The distinction between product vendors and service providers represents a classification boundary enforced editorially: Security Services Authority indexes service providers — firms delivering professional services, managed services, or consulting — not software or hardware product manufacturers without a distinct professional services arm.
What to include in your message
Incomplete submissions account for a substantial portion of delayed or unresolved inquiries. To ensure accurate processing, all messages should include the following structured information:
For directory listing submissions:
- Legal business name and doing-business-as (DBA) name if applicable
- Primary service category (matched to one of the 8 verticals listed above)
- Geographic service footprint (states served or national coverage)

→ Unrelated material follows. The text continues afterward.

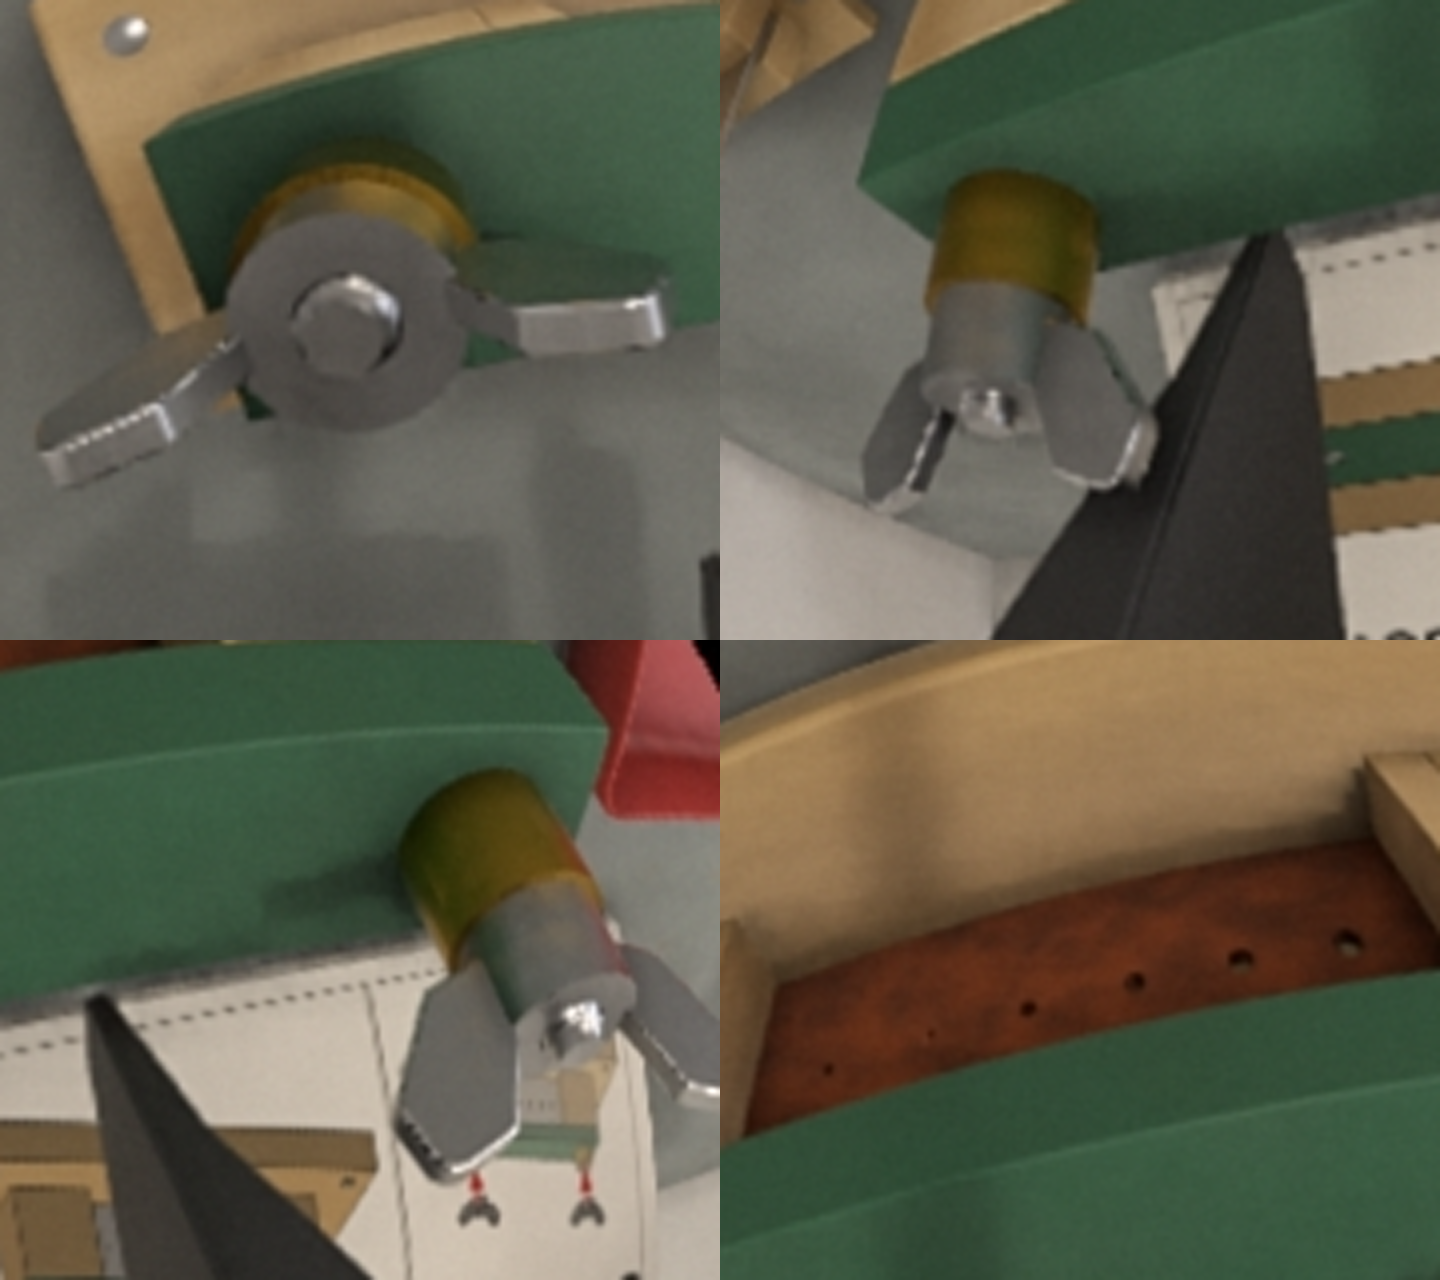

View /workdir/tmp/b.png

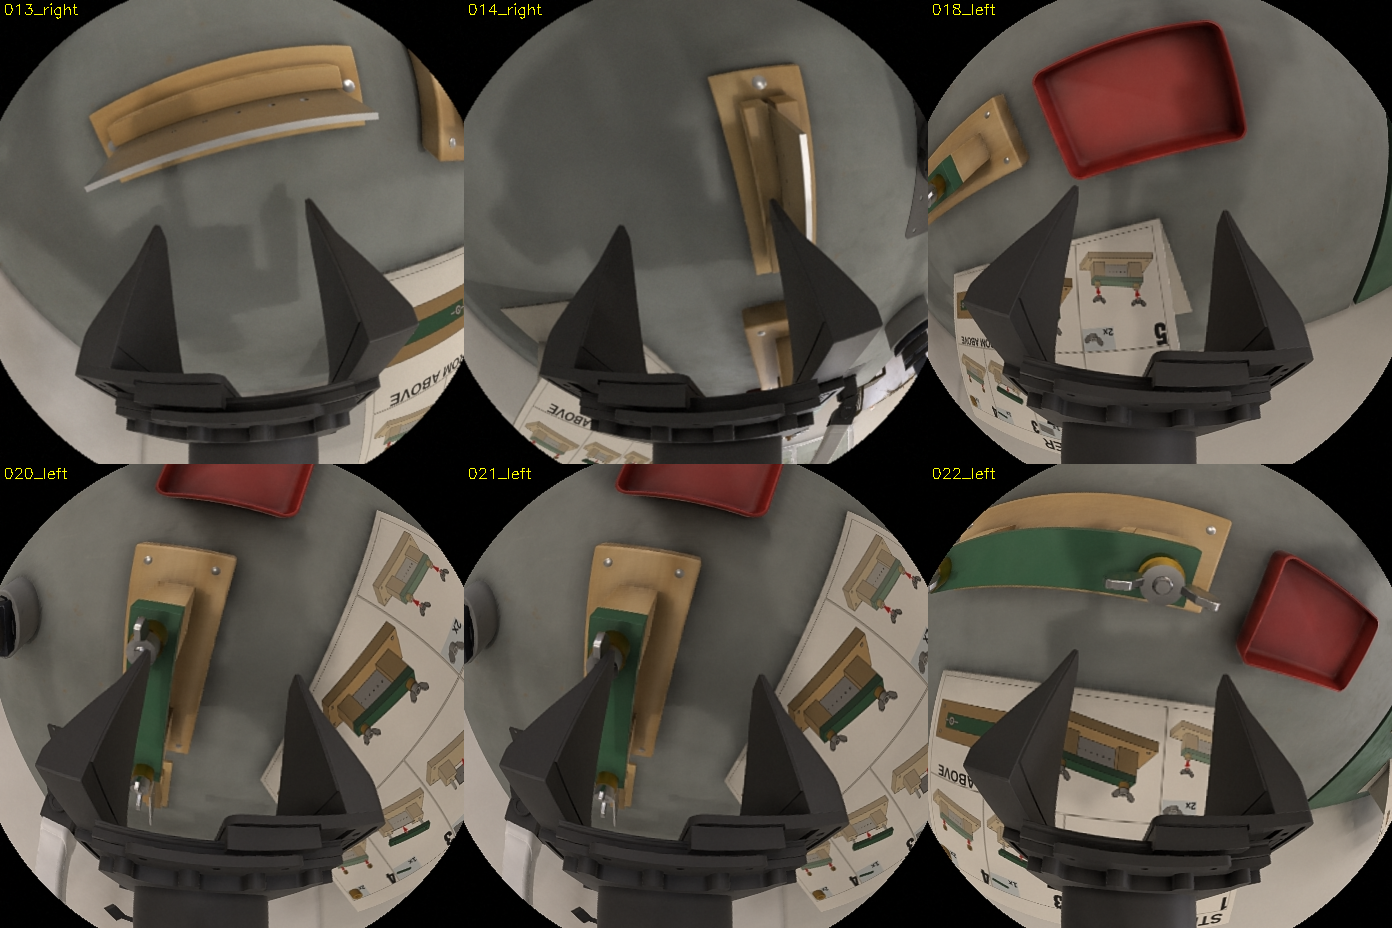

- Relevant certifications or regulatory credentials (e.g., SOC 2 Type II, FedRAMP authorization, CMMC level, CISA-recognized status)
- Primary point of contact name, title, and business email address
For editorial corrections:
- The specific URL of the page containing the disputed content
- The exact text or data point in question
- The correction being requested, with a named public source supporting the correction (e.g., a NIST publication, a CISA advisory, or a federal statute citation)
For licensing and credential verification questions:
- The specific certification, license, or regulatory designation in question
- The issuing body or framework (e.g., ISC², CompTIA, ISACA, CMMC Accreditation Body)
- The context in which verification is being requested
Messages that omit the relevant category, lack a named contact, or provide no supporting detail will be returned for clarification before any substantive review begins.
Response expectations
The editorial process reviews incoming correspondence in the order received. Listing submissions undergo a 2-stage review: an initial completeness check in a timely manner, followed by a credential and classification review that typically requires an additional 10 to 15 business days depending on the complexity of the service category and the volume of documentation provided.
Editorial correction requests are prioritized by materiality. Corrections involving a misclassified regulatory framework, an inaccurate statutory citation, or an erroneous credential claim are escalated above general content improvement suggestions. The NIST Cybersecurity Framework (CSF 2.0) and CISA's published advisories serve as primary reference authorities for resolving disputes about technical accuracy in editorial content.
Scope and coverage inquiries receive a written determination — either confirmation that a provider category falls within the directory's defined verticals or a reasoned explanation of why it falls outside current scope. Coverage scope is reviewed on an annual basis against updates to federal regulatory frameworks and CISA's evolving critical infrastructure sector designations.
No response channel associated with this directory constitutes legal counsel, regulatory advice, or professional certification guidance. Parties seeking formal regulatory determination should engage directly with the relevant agency: HHS Office for Civil Rights for HIPAA matters, CISA for critical infrastructure cybersecurity, or the applicable state attorney general for state-level data protection statutes.